As darkness fell, the rumors were confirmed. There was to be a general withdrawal, by way of the road, the next day.
That night was quieter. They lay waiting—waiting for attack, waiting for dawn, for the prospect of getting out of this. There was speculation about their chances. He listened to the sergeant, who was acid about the order to use the road—“Bloody crazy. We'll be sitting ducks. We should keep to the high ground.”—and thought that he was probably right. But most of the men were apathetic, worn out, and demoralized by their situation. News was filtering through now about the level of their own casualties in the counterattack on the hill—as high as 50 percent it was said. Several of his own men had been killed, his companions on the voyage out from England, including a man who lived round the corner from his home, with whom he had played street games when they were children.

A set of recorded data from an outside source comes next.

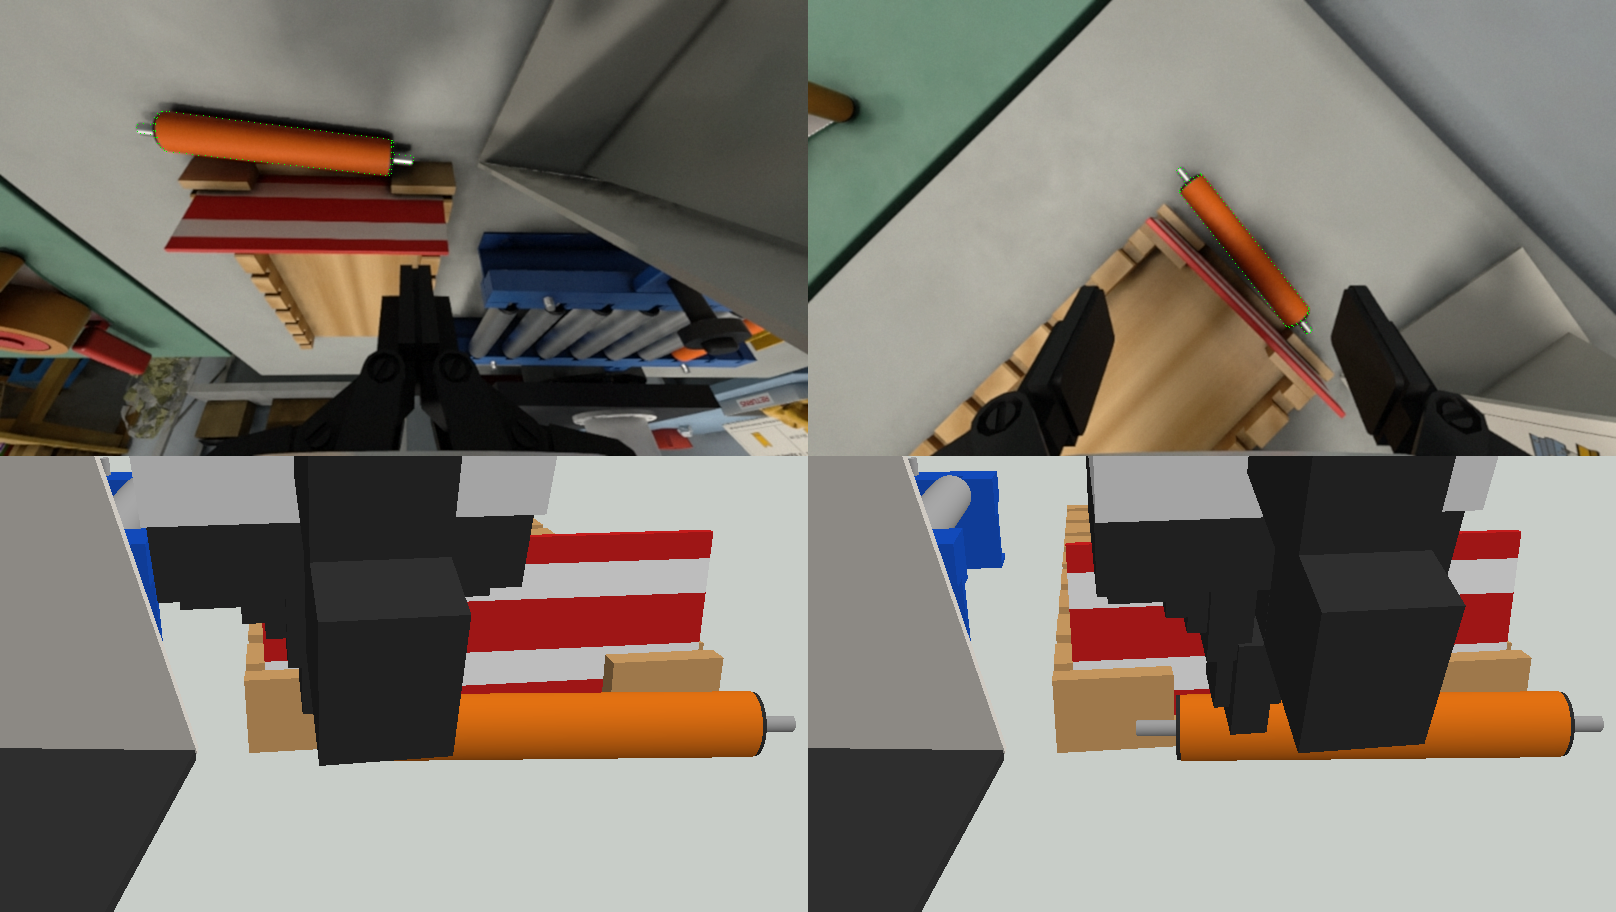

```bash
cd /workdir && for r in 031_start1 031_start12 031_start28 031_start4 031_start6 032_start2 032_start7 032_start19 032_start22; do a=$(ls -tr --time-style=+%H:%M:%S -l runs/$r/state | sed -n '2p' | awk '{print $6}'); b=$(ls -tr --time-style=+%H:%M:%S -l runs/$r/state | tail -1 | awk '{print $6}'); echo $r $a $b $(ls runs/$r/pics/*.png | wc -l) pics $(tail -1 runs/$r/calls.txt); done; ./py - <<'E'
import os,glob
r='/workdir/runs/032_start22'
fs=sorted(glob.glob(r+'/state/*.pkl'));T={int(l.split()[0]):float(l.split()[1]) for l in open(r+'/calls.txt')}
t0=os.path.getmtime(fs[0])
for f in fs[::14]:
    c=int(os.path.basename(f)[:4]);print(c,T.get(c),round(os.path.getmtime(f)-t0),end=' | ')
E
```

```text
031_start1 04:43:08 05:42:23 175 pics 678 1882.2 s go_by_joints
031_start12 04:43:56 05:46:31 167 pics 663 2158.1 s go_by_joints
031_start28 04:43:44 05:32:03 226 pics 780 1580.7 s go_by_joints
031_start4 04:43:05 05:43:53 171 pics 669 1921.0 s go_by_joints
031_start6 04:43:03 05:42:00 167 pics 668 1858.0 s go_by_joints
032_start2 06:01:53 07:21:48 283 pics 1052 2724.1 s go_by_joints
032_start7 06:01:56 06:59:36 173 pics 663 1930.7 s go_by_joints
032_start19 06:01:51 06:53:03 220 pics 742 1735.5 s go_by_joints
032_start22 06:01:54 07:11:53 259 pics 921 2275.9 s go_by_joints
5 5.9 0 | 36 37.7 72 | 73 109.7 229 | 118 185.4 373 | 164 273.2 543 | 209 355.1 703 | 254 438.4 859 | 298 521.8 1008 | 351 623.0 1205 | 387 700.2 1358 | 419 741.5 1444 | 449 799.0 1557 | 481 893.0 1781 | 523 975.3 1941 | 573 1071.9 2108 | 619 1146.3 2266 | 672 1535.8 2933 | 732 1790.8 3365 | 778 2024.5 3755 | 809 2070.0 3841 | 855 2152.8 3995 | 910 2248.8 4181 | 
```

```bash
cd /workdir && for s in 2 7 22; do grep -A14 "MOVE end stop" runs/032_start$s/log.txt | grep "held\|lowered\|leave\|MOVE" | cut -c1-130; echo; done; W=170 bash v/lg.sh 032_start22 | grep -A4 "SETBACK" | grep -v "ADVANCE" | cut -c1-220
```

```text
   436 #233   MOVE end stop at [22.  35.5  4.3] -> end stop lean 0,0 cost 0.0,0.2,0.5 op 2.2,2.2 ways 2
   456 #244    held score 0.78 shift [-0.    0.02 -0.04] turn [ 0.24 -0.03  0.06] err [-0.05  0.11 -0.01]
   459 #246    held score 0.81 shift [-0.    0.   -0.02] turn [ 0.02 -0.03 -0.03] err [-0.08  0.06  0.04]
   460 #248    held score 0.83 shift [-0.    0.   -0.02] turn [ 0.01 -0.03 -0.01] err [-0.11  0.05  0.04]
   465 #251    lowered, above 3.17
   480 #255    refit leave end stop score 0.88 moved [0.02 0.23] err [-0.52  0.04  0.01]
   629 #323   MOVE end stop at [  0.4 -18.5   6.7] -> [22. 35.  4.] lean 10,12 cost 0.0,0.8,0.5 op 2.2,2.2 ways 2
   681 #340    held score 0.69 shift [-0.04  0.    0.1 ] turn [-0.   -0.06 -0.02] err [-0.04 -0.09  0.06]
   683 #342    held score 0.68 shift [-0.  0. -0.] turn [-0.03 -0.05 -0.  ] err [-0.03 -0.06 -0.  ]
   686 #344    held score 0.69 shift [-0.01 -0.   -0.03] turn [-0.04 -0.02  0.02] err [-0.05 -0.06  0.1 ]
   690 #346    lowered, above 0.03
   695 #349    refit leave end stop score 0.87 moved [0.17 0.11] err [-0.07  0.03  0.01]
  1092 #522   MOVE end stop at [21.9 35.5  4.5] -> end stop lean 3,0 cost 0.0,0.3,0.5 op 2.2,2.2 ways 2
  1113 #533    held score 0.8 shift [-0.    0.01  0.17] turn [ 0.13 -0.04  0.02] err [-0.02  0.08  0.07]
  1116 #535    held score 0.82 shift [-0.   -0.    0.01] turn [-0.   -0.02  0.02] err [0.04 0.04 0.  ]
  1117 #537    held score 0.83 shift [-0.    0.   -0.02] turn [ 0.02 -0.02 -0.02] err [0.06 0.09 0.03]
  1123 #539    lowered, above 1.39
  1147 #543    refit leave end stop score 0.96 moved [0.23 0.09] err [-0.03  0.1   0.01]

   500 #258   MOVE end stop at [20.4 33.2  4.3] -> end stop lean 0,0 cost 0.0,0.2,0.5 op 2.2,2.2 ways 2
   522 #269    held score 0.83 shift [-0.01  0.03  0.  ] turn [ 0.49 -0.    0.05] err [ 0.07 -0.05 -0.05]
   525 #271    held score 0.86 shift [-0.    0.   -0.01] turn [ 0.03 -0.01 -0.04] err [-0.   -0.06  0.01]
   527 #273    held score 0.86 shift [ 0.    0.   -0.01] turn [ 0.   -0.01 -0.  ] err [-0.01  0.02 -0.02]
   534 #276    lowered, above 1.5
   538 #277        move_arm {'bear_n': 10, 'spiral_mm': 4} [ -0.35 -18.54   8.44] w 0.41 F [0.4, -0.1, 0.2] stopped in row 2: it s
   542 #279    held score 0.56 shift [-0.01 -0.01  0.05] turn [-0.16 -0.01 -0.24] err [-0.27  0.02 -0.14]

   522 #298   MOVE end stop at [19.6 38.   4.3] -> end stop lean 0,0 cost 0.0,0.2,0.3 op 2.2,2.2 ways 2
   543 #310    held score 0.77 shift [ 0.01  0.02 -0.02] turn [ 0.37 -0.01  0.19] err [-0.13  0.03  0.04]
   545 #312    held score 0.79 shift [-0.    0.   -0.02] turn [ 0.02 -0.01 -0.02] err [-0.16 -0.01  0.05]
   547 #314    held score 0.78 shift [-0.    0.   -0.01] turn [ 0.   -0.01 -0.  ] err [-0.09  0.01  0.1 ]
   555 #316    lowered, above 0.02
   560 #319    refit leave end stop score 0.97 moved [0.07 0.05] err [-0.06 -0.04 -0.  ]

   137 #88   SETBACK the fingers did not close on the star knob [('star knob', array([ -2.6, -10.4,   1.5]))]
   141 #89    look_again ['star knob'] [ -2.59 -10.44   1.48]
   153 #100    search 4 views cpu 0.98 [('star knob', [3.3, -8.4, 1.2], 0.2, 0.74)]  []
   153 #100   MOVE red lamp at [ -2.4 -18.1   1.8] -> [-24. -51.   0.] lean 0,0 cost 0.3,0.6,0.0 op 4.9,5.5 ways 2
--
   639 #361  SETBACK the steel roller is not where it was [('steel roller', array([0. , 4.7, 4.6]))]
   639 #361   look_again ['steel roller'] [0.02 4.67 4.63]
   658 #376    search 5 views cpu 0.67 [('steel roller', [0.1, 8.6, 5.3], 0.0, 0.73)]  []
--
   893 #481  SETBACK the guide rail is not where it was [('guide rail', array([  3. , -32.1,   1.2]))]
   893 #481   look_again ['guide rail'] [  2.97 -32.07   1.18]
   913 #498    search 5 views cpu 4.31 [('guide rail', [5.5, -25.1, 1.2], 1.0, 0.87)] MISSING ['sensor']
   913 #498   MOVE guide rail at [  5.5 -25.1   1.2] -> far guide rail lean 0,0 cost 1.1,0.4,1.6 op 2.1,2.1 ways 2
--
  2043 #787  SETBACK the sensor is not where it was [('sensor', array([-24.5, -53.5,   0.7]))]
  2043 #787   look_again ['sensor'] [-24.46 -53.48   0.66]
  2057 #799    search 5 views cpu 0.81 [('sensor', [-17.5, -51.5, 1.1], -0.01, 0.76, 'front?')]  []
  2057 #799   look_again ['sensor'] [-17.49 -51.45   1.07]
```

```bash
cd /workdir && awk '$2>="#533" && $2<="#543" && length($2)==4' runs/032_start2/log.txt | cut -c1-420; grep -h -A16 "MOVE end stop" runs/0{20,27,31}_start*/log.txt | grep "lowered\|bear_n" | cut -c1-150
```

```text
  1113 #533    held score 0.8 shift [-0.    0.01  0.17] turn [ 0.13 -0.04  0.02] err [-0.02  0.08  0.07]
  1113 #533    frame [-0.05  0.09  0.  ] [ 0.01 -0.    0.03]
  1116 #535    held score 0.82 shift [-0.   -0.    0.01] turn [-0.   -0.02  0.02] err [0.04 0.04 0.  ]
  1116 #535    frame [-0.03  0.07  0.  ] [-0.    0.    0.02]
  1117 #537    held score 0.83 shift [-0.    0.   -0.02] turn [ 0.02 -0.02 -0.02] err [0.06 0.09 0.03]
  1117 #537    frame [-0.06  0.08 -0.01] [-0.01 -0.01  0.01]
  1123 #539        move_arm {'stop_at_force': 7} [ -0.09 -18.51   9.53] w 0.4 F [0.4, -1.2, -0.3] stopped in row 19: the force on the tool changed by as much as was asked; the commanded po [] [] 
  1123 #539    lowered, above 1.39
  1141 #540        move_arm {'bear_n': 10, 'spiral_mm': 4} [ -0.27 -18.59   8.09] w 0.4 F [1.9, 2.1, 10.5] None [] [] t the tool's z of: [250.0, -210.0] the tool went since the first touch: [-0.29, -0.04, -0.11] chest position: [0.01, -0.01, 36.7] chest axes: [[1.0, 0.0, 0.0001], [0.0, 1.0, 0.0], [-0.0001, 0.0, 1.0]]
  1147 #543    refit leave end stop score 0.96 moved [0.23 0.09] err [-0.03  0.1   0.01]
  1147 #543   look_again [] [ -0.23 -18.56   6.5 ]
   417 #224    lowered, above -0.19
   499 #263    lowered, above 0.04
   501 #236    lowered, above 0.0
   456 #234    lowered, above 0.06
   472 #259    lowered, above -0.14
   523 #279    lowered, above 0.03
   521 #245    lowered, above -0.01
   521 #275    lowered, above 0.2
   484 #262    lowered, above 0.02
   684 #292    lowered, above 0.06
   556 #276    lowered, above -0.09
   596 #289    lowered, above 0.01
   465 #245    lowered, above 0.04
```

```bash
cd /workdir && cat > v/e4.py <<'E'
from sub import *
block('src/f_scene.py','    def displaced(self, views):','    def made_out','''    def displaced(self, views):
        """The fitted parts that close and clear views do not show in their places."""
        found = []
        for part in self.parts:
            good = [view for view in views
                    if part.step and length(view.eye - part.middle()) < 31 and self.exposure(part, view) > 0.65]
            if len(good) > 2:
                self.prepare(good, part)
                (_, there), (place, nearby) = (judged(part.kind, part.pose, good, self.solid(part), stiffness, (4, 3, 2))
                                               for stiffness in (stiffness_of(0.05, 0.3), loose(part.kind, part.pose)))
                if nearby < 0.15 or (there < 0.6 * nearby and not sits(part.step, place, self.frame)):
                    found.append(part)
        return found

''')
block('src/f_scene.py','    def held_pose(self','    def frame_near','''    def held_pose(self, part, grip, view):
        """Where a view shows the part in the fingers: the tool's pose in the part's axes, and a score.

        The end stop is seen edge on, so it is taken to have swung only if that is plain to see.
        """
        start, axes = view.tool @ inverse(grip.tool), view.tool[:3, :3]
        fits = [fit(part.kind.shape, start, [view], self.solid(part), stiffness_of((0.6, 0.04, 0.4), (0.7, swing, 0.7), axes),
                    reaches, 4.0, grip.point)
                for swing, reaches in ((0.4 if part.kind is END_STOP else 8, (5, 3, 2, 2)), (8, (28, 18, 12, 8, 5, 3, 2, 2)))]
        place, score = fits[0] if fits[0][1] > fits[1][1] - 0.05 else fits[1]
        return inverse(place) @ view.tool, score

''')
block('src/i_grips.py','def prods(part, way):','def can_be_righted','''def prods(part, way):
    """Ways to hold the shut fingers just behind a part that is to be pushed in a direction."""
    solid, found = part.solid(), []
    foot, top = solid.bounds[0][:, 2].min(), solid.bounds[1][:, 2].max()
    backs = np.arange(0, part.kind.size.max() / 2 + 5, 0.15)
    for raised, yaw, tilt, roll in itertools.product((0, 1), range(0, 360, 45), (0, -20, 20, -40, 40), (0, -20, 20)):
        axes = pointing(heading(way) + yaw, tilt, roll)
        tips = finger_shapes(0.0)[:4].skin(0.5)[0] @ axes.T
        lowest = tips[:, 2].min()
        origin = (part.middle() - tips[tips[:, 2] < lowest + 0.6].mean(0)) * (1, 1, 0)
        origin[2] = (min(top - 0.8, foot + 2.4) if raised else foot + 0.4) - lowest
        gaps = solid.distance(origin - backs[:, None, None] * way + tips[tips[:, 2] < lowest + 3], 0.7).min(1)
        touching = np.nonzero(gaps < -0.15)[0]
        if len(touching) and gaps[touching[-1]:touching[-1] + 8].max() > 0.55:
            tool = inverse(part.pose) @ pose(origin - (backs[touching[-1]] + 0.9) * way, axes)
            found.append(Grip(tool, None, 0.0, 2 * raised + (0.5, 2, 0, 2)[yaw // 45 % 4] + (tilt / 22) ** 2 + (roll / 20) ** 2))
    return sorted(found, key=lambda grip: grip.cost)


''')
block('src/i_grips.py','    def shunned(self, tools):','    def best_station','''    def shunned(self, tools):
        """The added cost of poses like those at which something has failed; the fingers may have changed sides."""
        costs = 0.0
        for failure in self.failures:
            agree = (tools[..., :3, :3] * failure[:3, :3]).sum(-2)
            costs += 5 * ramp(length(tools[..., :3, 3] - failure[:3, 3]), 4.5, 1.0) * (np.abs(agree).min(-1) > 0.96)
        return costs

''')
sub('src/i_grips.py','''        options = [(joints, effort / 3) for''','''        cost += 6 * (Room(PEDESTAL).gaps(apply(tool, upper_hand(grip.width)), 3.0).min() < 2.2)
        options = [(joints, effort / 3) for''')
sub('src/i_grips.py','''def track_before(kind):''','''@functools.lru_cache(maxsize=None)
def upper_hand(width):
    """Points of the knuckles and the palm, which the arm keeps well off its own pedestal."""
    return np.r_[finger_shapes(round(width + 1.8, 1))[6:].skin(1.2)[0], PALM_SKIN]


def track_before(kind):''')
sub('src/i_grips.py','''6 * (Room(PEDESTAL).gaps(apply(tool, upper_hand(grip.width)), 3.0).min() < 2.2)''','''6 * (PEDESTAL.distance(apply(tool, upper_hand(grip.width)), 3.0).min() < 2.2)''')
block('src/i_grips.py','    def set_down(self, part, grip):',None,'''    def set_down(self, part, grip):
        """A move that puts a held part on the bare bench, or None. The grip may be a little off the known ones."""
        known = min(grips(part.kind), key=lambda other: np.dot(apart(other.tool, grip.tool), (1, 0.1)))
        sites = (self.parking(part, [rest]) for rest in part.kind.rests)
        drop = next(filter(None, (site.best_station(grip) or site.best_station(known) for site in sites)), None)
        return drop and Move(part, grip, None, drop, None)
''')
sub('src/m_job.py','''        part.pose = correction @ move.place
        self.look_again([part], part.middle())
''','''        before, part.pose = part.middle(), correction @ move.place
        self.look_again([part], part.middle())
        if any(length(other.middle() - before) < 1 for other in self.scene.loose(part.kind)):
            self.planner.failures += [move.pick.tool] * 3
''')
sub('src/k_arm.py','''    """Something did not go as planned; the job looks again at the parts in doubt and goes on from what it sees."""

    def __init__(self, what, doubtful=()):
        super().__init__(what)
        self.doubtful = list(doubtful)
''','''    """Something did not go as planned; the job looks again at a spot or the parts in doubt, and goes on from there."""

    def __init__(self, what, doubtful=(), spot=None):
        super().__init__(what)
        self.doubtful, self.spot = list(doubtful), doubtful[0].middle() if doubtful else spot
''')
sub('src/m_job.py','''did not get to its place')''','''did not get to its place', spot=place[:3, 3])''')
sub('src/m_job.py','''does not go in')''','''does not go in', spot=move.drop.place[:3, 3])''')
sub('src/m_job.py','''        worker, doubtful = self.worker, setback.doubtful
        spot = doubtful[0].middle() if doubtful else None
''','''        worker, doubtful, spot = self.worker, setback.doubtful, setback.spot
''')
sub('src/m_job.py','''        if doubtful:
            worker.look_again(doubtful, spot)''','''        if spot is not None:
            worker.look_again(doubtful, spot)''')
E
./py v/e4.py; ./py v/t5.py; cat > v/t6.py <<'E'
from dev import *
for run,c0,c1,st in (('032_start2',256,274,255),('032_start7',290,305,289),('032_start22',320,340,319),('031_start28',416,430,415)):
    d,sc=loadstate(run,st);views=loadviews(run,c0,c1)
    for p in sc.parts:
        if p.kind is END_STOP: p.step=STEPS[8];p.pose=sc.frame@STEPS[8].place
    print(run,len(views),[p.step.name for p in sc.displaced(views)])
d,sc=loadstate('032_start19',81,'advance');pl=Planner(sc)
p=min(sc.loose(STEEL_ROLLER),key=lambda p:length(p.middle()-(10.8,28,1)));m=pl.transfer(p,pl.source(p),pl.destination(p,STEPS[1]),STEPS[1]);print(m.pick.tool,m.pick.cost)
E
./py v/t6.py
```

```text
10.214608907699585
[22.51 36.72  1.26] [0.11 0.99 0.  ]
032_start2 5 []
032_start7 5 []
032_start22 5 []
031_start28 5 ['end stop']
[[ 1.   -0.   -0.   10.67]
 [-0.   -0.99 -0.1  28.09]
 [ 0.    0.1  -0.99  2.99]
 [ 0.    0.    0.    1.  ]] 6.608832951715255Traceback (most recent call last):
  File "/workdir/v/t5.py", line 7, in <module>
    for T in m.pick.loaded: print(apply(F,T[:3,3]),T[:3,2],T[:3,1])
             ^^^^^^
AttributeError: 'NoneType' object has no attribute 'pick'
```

He thought of the mother, who would not yet know what had happened, going innocently about her business, perhaps chatting to his own mother at the butcher's or the greengrocer, in a world of routine and normality.
When dawn came, there was a thick mist. They were all anxious to move, and the mist seemed like useful cover, but the order to get going did not come until midmorning, by which time the sun had broken through. There were U.S. planes swooping down frequently now, gunning for the Chinese mortar positions that threatened the road, and their own artillery trying to pick off machine-gun posts on the enemy-held hillsides.
They began to make their way down toward the road, following orders to report at designated checkpoints. He was surprised and impressed by the calculation of it all, the careful counting through of men, the determined imposition of some kind of order upon this anarchy. They wound their way over this now-familiar terrain—the grassy ridges, the stands of stumpy trees, the scrub and the sudden slopes covered with slippery shale—and he became aware of his blistered feet. He had taken his boots off at some point during the night, and had been startled to find his feet raw and bleeding. On the scale of things, this seemed a triviality; from the next trench he could hear the moans of a man who had taken a bullet through his thigh. He had put his socks and boots back on again, feeling vaguely ashamed. But now his feet felt as though he were walking on fireballs.